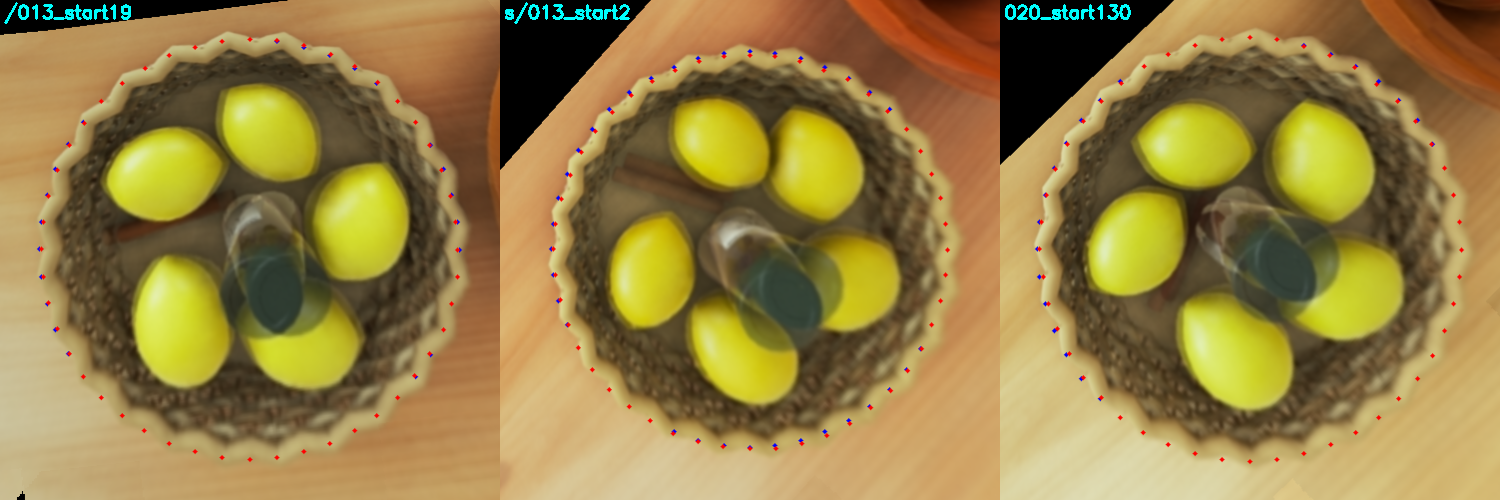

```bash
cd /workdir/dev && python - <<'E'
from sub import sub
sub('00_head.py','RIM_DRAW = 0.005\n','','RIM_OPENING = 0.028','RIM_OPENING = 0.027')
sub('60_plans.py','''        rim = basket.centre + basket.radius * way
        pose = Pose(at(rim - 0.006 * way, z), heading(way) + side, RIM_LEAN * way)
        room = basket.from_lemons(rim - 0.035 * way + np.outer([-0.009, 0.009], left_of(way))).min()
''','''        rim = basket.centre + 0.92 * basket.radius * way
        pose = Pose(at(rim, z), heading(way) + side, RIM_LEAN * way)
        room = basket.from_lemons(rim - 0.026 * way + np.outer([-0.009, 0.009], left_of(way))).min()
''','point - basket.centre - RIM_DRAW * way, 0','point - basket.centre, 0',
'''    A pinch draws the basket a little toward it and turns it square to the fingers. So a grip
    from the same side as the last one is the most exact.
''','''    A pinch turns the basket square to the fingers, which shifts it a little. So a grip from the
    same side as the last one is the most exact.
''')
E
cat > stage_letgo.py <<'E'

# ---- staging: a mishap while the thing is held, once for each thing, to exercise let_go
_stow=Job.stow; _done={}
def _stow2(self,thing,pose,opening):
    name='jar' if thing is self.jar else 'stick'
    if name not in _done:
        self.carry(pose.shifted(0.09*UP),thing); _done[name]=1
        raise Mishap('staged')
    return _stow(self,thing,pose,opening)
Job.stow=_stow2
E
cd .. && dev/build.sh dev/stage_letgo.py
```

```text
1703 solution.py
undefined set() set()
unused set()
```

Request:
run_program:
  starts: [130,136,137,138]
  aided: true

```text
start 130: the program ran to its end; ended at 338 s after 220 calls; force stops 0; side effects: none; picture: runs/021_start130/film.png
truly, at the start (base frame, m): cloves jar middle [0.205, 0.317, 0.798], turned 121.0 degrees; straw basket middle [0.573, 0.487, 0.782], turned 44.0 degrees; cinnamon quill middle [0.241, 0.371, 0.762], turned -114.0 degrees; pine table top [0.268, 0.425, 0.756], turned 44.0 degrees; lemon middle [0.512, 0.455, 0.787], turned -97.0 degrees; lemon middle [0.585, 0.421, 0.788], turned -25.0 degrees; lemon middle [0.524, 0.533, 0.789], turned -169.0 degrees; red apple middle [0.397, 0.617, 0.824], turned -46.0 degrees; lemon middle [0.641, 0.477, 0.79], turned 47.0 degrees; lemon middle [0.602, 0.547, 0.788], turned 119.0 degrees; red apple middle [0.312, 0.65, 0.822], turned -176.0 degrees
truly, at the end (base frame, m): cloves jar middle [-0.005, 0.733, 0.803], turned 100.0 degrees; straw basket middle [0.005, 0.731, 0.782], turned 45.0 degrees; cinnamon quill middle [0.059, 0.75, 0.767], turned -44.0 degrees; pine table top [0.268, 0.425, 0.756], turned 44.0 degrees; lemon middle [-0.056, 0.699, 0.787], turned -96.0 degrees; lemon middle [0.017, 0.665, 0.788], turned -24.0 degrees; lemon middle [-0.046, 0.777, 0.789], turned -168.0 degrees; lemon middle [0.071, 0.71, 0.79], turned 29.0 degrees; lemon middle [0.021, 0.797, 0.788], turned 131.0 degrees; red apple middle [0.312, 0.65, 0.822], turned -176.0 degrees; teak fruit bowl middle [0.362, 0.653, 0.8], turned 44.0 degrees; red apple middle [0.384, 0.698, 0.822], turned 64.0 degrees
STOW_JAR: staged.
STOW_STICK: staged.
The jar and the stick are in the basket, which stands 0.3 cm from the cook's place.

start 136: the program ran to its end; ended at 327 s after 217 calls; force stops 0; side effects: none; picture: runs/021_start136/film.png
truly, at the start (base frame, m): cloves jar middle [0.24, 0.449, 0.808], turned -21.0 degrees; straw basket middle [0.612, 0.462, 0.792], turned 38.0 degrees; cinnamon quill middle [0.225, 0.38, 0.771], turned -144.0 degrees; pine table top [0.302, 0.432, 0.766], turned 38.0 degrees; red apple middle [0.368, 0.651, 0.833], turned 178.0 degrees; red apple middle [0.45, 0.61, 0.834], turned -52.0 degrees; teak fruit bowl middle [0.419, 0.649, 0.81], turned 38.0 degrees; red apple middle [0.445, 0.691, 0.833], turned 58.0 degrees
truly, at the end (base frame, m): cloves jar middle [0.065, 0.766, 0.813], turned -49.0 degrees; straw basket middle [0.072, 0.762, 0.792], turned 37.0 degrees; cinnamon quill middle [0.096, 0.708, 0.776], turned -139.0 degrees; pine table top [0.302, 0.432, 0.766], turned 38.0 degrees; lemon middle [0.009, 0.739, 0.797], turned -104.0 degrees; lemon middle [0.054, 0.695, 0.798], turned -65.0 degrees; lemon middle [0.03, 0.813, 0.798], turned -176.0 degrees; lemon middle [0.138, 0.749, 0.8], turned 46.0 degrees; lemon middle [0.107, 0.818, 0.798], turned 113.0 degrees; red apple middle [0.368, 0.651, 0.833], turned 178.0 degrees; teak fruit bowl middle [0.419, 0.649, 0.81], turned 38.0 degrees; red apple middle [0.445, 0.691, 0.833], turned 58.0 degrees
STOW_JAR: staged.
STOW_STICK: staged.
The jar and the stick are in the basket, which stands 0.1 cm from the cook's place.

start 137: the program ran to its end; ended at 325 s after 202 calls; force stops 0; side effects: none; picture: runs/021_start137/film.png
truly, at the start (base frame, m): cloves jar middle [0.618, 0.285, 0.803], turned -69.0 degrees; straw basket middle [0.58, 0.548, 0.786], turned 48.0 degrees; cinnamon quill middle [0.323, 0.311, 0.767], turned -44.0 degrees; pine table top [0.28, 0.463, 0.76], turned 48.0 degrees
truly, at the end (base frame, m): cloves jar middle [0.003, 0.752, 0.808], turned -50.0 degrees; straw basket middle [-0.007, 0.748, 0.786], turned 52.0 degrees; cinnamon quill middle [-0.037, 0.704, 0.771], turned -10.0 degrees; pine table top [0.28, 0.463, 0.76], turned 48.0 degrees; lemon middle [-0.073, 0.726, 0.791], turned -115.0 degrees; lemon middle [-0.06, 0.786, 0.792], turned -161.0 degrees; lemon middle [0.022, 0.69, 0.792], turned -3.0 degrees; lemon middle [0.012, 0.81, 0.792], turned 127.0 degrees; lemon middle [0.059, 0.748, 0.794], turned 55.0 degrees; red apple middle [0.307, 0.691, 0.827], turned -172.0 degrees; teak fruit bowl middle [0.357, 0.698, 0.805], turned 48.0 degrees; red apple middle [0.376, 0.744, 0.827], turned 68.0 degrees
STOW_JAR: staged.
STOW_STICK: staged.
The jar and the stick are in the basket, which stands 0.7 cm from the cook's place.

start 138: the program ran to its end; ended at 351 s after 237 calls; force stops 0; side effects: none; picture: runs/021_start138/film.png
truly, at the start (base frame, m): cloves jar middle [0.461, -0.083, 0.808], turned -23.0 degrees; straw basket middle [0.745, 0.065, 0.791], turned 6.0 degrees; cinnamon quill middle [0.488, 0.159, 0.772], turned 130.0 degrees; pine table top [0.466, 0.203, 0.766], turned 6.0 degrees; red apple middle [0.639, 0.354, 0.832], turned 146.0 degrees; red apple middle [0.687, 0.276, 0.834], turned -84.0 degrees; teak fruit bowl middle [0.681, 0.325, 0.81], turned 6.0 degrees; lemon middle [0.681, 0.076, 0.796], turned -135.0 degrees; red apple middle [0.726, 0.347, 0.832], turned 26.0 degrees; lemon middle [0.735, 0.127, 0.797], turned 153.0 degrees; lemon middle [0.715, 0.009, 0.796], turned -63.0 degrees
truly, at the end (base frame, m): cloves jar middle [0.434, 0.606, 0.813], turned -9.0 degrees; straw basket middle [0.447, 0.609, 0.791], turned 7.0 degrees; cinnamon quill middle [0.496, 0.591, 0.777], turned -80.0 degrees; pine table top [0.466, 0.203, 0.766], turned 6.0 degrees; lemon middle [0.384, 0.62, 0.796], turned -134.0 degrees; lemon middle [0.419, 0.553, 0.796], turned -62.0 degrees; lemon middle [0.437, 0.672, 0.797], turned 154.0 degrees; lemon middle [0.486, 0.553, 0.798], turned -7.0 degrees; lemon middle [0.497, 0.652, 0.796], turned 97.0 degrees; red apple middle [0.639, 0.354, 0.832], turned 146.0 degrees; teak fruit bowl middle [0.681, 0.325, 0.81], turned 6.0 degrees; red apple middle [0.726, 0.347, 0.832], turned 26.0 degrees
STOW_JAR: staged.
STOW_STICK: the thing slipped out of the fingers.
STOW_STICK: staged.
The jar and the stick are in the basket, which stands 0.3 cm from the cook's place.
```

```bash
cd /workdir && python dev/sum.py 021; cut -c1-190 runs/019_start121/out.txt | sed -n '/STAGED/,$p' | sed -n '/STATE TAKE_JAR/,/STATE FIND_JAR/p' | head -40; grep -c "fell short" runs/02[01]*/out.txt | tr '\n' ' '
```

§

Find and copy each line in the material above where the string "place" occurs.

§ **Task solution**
The jar and the stick are in the basket, which stands 0.3 cm from the cook's place.
The jar and the stick are in the basket, which stands 0.1 cm from the cook's place.
The jar and the stick are in the basket, which stands 0.7 cm from the cook's place.
The jar and the stick are in the basket, which stands 0.3 cm from the cook's place.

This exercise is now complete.